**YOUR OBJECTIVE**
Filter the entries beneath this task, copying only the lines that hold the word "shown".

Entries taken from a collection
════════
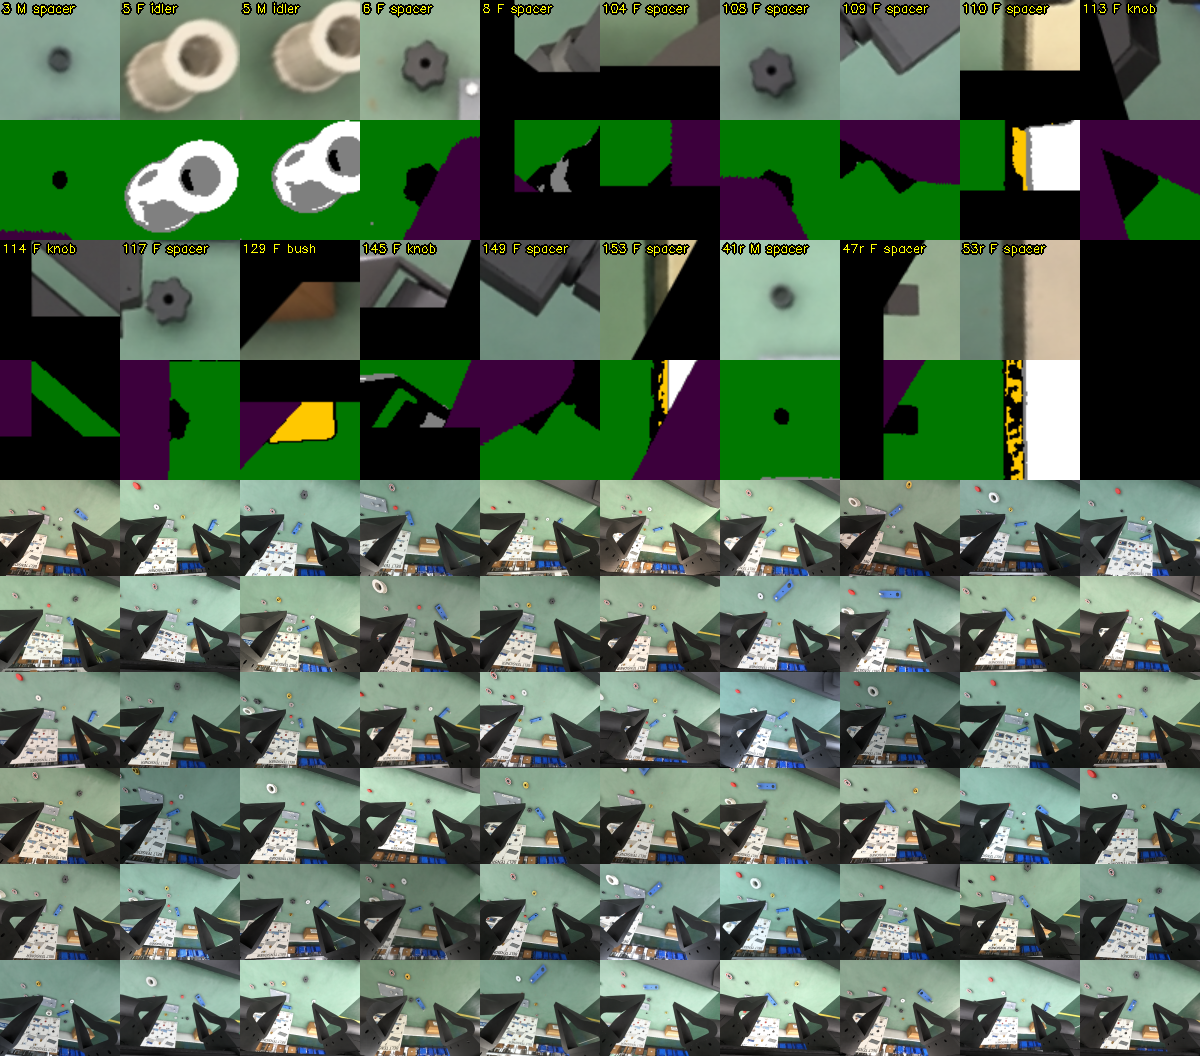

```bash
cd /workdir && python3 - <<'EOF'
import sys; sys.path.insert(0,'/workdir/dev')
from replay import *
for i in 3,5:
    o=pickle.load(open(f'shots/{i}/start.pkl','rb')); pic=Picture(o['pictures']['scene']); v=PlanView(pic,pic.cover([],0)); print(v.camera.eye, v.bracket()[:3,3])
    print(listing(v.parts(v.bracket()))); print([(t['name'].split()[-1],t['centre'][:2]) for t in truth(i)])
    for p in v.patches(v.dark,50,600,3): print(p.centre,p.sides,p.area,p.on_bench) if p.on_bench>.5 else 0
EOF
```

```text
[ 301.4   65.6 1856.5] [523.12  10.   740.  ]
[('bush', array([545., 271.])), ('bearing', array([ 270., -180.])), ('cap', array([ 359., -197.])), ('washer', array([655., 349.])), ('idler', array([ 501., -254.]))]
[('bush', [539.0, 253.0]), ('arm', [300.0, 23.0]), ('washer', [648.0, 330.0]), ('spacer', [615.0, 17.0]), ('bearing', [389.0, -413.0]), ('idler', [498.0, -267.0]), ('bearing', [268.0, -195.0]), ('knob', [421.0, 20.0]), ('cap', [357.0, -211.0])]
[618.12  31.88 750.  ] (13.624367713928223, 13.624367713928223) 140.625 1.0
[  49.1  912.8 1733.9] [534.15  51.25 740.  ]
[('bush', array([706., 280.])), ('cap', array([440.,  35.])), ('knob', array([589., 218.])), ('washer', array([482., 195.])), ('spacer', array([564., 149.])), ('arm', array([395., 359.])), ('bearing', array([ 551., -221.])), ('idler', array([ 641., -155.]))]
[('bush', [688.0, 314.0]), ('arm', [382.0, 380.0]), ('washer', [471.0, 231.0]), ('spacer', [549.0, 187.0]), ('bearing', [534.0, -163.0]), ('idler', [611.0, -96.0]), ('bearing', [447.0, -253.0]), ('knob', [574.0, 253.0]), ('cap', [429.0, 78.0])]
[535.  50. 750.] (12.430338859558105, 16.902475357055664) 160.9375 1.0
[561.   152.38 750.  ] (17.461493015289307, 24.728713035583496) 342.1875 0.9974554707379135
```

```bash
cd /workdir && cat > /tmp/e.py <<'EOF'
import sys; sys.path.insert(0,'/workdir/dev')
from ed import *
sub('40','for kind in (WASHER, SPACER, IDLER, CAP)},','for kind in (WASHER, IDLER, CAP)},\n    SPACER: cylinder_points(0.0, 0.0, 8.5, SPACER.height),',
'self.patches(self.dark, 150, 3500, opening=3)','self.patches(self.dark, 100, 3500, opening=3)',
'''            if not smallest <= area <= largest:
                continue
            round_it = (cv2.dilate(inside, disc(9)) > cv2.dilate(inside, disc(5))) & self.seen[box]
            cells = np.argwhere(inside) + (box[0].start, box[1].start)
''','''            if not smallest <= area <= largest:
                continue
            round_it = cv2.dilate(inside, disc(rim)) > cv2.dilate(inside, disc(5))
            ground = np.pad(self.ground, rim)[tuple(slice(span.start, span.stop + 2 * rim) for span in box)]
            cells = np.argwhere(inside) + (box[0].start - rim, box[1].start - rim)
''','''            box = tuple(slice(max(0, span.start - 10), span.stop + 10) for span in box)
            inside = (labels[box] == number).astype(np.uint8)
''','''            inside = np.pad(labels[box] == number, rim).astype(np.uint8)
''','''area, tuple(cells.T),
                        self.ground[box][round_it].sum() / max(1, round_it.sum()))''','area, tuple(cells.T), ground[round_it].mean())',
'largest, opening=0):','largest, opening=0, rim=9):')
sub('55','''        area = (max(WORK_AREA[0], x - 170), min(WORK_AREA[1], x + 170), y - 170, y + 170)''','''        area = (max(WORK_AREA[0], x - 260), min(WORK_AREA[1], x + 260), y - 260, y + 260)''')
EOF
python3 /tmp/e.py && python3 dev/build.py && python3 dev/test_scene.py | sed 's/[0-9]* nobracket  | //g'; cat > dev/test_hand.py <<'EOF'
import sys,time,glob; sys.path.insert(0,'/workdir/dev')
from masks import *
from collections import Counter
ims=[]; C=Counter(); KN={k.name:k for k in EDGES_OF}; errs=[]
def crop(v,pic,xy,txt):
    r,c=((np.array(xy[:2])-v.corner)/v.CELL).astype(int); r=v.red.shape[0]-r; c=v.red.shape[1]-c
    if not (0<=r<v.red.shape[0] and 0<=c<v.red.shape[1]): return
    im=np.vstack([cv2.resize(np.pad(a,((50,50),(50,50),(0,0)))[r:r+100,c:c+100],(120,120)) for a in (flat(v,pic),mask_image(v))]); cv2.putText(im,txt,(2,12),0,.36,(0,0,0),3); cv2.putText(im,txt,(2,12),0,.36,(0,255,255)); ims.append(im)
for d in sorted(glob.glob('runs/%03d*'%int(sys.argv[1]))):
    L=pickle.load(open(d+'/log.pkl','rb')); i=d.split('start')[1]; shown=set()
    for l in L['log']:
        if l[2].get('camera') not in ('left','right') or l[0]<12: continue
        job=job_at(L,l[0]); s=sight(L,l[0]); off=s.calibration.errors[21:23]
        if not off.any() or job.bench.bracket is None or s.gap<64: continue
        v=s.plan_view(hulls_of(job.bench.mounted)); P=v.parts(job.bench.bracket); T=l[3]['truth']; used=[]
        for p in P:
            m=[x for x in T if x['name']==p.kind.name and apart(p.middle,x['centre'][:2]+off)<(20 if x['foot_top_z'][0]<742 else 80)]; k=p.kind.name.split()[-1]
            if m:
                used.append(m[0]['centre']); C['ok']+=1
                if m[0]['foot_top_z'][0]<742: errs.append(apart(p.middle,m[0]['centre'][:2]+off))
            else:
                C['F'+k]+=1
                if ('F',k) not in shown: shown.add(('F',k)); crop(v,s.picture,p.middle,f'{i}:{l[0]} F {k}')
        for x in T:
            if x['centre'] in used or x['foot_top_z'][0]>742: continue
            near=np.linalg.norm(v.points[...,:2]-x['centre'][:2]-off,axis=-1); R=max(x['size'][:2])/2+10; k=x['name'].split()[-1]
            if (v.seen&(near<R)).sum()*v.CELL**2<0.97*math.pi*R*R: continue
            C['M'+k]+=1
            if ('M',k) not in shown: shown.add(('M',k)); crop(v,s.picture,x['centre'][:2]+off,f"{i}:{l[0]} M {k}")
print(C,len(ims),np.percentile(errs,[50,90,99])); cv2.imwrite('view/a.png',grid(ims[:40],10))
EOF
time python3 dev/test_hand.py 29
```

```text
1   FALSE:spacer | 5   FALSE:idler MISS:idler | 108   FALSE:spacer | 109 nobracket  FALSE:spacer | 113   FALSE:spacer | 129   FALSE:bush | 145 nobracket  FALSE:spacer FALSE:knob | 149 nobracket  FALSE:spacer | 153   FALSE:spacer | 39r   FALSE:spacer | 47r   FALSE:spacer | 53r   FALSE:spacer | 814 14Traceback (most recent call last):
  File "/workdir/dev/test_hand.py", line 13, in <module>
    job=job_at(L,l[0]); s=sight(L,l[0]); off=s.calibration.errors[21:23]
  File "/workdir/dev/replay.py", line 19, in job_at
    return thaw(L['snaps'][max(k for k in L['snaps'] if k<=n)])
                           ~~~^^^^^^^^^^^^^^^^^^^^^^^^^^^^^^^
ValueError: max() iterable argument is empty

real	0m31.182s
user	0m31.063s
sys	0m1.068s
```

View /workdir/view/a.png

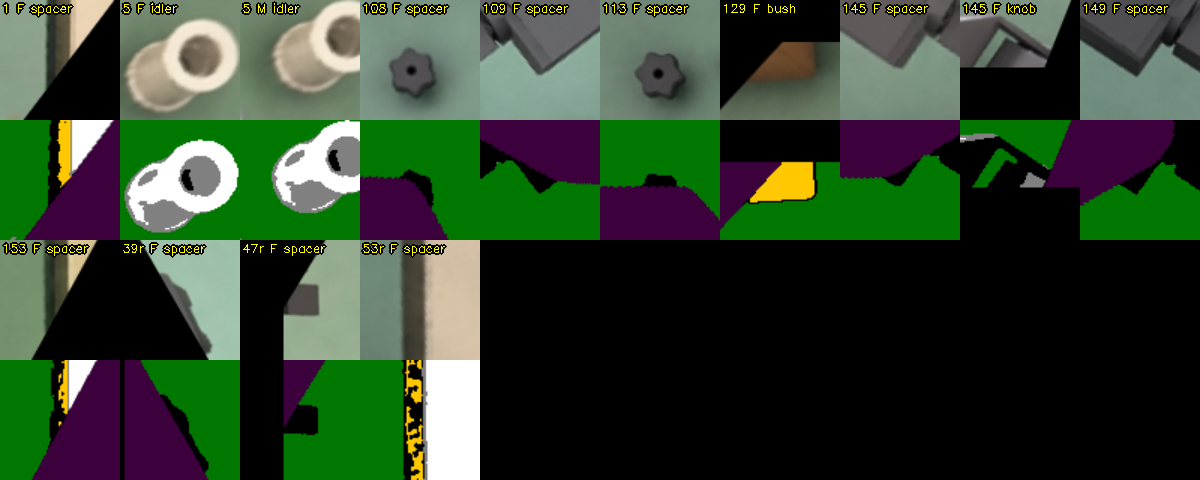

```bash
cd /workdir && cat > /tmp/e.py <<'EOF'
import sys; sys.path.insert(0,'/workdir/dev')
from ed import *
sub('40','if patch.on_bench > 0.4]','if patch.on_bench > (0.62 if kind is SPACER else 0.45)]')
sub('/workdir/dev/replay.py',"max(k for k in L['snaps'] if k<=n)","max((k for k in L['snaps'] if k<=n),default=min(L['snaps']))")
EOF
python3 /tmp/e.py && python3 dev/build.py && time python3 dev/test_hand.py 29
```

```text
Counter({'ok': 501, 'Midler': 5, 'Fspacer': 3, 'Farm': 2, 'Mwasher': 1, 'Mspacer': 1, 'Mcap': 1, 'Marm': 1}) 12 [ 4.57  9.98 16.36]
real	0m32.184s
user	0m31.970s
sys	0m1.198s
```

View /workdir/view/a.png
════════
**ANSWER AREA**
    L=pickle.load(open(d+'/log.pkl','rb')); i=d.split('start')[1]; shown=set()
                if ('F',k) not in shown: shown.add(('F',k)); crop(v,s.picture,p.middle,f'{i}:{l[0]} F {k}')
            if ('M',k) not in shown: shown.add(('M',k)); crop(v,s.picture,x['centre'][:2]+off,f"{i}:{l[0]} M {k}")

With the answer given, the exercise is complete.